Später trat er auf mehreren internationalen Wettbewerben
auf und gewann Preise und Auszeichnungen, die ganze Regale
füllen. Seine Konzerttouren, die ihn in über ein Dutzend
Länder führten, brachten ihm Beifall und die Anerkennung
der Medien ein. Doch der Erfolg stellte sich nicht leicht
ein. „Der Erfolg eines Künstlers hängt nicht ausschließlich
von seinem Talent ab. Es braucht auch starke Nerven, Ausgeglichenheit
und harte Arbeit“, gibt Kong zu bedenken.
Kong
Xiangdong hat eine reizende 9-jährige Tochter, die
er regelmäßig sieht. Er gesteht: „Ein Mann muss
in seinem Leben im Wesentlichen vier Hürden bewältigen:
Er muss in seiner Karriere Erfolg haben, eine gute Ehe führen,
gesund bleiben und sein Glück finden. Ich habe alle geschafft
bis auf die Ehe-Hürde.“
Wenn
er nicht auf der Bühne steht, lebt Kong ein unauffälliges
Leben. Es gefällt ihm, nach 13 Jahren in den USA wieder
in China zu sein. In der Vergangenheit war sein Leben hier
sehr einfach und stand ganz im Zeichen der Musik. Heute
hat sein Dasein viele andere Facetten, doch die Musik ist
für ihn noch immer die Quelle der Hoffnung und des Glücks.
Kong Xiangdong
Der im Oktober
1968 in Shanghai geborene Kong Xiangdong war 1986 der bisher
jüngste Preisträger am Internationalen Piano-Wettbewerb
von Moskau und 1987 am Piano-Wettbewerb in Santander (Spanien).

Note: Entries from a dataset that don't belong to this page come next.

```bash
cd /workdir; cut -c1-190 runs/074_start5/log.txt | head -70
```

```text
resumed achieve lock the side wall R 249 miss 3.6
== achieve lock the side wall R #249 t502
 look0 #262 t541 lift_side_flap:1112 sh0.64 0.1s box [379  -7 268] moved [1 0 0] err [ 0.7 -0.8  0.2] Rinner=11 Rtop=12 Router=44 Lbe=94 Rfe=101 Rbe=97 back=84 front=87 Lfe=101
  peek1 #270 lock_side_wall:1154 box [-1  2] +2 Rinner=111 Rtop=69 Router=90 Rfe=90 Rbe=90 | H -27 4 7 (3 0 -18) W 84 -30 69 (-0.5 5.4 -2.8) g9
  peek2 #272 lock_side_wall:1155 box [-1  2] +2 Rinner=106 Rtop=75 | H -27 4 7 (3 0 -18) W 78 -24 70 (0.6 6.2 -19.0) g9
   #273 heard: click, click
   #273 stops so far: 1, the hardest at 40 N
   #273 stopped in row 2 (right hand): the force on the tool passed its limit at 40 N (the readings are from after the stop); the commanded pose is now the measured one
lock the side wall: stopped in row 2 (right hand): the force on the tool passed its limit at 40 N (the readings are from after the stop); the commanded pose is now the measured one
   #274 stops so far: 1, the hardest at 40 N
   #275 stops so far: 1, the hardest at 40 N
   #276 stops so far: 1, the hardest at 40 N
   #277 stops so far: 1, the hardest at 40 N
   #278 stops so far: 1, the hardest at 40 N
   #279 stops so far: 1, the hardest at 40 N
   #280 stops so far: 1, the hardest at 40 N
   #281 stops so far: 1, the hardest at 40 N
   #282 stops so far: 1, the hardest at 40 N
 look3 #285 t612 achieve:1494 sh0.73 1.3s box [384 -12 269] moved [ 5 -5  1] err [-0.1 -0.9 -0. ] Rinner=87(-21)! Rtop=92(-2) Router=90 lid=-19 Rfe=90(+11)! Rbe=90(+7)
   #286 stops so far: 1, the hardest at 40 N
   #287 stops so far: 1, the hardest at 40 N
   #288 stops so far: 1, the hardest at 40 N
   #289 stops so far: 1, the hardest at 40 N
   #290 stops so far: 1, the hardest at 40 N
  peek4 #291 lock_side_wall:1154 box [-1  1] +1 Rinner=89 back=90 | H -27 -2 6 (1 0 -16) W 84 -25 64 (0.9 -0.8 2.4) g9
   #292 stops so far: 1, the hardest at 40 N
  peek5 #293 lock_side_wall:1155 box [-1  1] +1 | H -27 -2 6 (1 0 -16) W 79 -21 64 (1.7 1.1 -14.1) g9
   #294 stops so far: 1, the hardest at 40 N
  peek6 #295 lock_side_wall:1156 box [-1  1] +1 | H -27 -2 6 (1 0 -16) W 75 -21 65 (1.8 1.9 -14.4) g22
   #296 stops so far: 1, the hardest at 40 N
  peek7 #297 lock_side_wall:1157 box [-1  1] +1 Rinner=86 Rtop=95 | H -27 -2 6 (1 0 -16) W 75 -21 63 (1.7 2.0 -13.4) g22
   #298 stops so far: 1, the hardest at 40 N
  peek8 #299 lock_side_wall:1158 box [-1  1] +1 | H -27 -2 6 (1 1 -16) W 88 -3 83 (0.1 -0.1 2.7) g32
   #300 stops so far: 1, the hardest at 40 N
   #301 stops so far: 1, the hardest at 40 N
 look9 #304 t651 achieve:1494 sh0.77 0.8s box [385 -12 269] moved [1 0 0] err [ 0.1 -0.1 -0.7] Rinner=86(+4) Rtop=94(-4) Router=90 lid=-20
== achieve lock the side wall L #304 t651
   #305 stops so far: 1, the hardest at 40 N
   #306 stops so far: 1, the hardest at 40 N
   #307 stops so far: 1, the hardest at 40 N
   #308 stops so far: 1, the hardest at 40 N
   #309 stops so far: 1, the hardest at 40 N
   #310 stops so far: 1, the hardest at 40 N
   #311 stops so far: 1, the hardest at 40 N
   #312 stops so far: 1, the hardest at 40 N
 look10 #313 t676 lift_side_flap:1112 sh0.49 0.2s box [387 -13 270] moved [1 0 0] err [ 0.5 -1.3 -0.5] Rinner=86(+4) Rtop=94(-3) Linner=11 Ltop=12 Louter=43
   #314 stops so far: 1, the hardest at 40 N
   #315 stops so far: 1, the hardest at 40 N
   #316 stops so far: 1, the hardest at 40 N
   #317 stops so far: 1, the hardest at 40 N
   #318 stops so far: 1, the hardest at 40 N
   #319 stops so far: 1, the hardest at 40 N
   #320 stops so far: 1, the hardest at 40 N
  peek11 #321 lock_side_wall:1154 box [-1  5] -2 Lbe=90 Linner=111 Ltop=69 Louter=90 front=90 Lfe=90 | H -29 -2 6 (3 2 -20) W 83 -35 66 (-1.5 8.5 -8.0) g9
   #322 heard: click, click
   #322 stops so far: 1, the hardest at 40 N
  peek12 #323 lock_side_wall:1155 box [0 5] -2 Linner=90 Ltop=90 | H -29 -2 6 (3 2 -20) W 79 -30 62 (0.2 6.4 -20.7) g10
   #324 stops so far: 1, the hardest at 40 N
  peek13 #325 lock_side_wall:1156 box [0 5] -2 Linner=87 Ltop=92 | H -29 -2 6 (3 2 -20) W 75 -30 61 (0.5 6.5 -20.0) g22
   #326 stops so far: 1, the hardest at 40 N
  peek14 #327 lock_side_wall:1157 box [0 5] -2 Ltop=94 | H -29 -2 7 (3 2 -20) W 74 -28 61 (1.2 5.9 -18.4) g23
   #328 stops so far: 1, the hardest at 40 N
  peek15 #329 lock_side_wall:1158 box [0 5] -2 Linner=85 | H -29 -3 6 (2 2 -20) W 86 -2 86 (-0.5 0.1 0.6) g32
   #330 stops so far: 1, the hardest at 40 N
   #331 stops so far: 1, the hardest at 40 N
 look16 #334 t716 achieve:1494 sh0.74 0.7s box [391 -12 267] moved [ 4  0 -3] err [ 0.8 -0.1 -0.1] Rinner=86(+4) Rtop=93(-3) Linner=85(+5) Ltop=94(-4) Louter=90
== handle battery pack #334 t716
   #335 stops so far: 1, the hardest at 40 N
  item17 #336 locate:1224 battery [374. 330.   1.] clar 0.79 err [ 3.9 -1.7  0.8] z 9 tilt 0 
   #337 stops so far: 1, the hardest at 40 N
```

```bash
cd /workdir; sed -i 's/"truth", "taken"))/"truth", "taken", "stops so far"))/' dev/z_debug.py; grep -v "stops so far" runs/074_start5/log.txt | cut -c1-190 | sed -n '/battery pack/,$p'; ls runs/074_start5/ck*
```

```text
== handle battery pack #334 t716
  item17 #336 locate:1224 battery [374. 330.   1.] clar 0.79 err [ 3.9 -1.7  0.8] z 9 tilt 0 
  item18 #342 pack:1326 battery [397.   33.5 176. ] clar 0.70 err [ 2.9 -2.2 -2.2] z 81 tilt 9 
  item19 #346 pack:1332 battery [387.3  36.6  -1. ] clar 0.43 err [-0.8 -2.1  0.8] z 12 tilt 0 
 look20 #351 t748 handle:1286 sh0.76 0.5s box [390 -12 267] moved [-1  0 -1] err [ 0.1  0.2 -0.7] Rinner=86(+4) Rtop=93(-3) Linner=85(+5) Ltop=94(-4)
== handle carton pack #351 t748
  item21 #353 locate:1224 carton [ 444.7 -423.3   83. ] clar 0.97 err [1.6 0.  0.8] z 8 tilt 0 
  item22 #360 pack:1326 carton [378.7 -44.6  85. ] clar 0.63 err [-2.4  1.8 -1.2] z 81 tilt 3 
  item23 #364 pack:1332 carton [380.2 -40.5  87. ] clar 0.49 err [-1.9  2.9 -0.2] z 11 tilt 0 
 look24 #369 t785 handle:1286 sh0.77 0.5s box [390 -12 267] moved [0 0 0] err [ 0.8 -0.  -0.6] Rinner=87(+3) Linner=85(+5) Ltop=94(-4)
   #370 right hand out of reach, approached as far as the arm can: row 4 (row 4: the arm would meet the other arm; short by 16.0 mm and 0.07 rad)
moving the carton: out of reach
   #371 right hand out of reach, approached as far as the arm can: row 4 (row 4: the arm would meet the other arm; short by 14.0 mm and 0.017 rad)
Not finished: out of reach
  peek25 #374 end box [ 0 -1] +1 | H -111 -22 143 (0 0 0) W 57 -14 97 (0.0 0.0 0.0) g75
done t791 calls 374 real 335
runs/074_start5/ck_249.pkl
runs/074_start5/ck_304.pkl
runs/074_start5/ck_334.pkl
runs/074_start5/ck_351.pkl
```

1988, mit 21 Jahren, gewann er den Gina-Bachauer-Preis und
1992 auf dem Fünften Internationalen Piano-Wettbewerb von
Sydney den ersten Preis und vier besondere Auszeichnungen.
1999 führten Kong und der mit einem Oscar ausgezeichnete
Komponist Giorgio Moroder in Lhasa vor begeistertem Publikum
ihre gemeinsame Komposition „Tibet Dream Suite“ auf.